Чехов давно знал уже петербургский литературный мир, избегал его. Но с Баранцевичем встречался охотно и жалел его, прикованного, как каторжный к тачке, к своей нелюбимой службе и безрадостному сочинительству. Жалел и брата, невольно отмечая, во что превратилась его журналистская и литературная работа. Александр и сам не скрывал этого. 19 октября 1895 года он признался: «Милый Антошенька! <…> Послал я тебе на Лопасню второе издание своих „Святочных рассказов“ бандеролью. <…> Работаю много, но всё, что пишу, мне ужасно не нравится. Рву массу исписанного. Часто не досыпаю. Нервы расстроились. Поймал себя неожиданно на том, что мне одному вдруг стало страшно в комнате, страшно неизвестно чего и отчего. <…>Писанье вообще, самый процесс до того мне осточертел и опротивел и в голове так пусто, а душу „убивает такой индифферентизм“, что просто жаль становится прежней жизнерадостности, которая иногда ощущалась. Интересно, бывают ли у тебя жизнерадостные моменты, этакие беспричинные? <…> Пишу глупый роман <…>. Надо поспеть к Рождеству, а я сижу только на 2-м листе. <…> Старюсь здорово и быстро. Твой Гусев».
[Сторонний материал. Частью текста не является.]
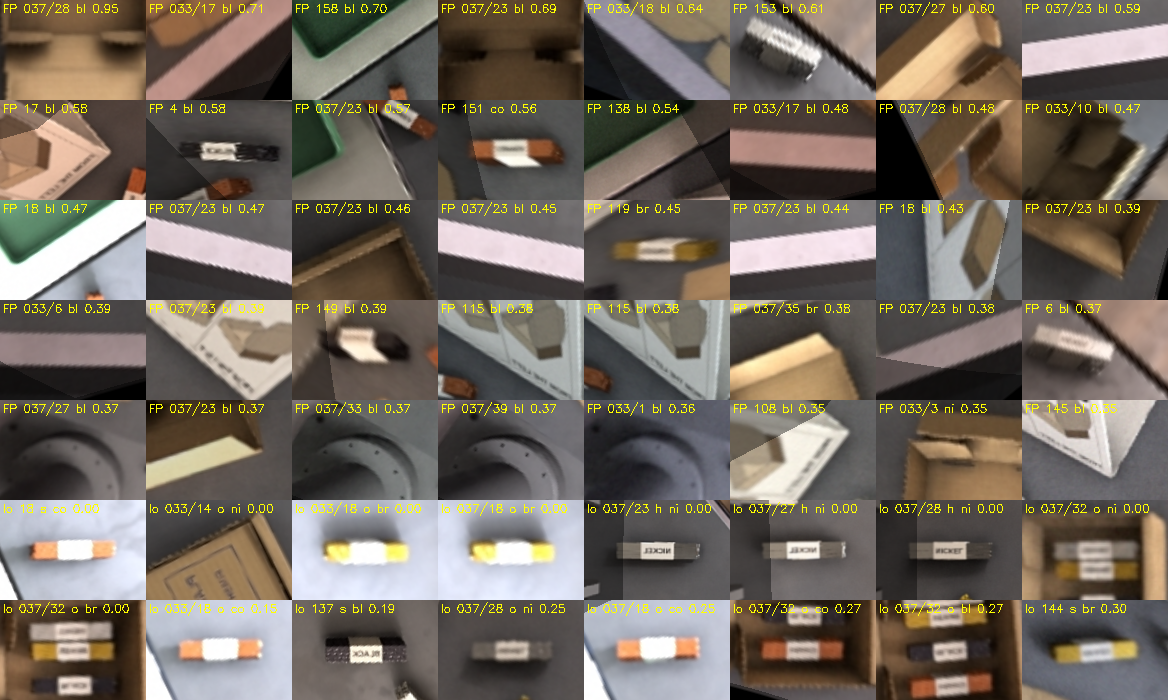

В следующем письме Александр Павлович прислал вырезку из газеты с коротким сообщением, кто является любимым автором у читателей одного из провинциальных российских городов. На первом месте Ф. Шпильгаген, чрезвычайно популярный немецкий романист минувших десятилетий, еще читаемый в 1890-е годы, автор романа «Загадочные натуры». В 1883 году Чехов опубликовал в «Осколках» рассказ «Загадочная натура», пародию на героев Шпильгагена, на расхожие беллетристические штампы, на вкусы публики и ее представления о литературном труде. Он перечислил их. Точнее, их перечислила, как свои чувства, убеждения, мысли, «хорошенькая дамочка», полулежавшая на дорожном диване, обитом малиновым бархатом. Она «исповедовалась» перед попутчиком, «начинающим писателем», сочинявшим «новэллы»: «Я страдалица во вкусе Достоевского»; «дух времени и среды»; «нужда, борьба за кусок хлеба, сознание ничтожества»; «ошибки молодости»; «борьба со средой»; «слава… шум, блеск»; «самопожертвование, самоотречение»; «подруга, помощница, носительница идеалов».
Прошли годы, но Шпильгаген по популярности обогнал в захолустном городе и Толстого, и Тургенева, и Достоевского. На его сочинения было 420 требований! Из молодых литераторов провинциальная публика предпочитала Потапенко. Некоторые критики могли говорить, что в нескольких томах его сочинений меньше психологического содержания, чем в одном удачном рассказе Гаршина, Чехова, Короленко. Но читатели устанавливали свою иерархию. Потапенко писал о том, о чем говорили, спорили, что было злобой дня и занимало читающего русского обывателя. Он давал ответы даже названиями своих рассказов, повестей и романов — «Здравые понятия», «Любовь», «Звезда», «Семейная история», «Земля», «Генеральская дочь», «Крылатое слово», «Не герой».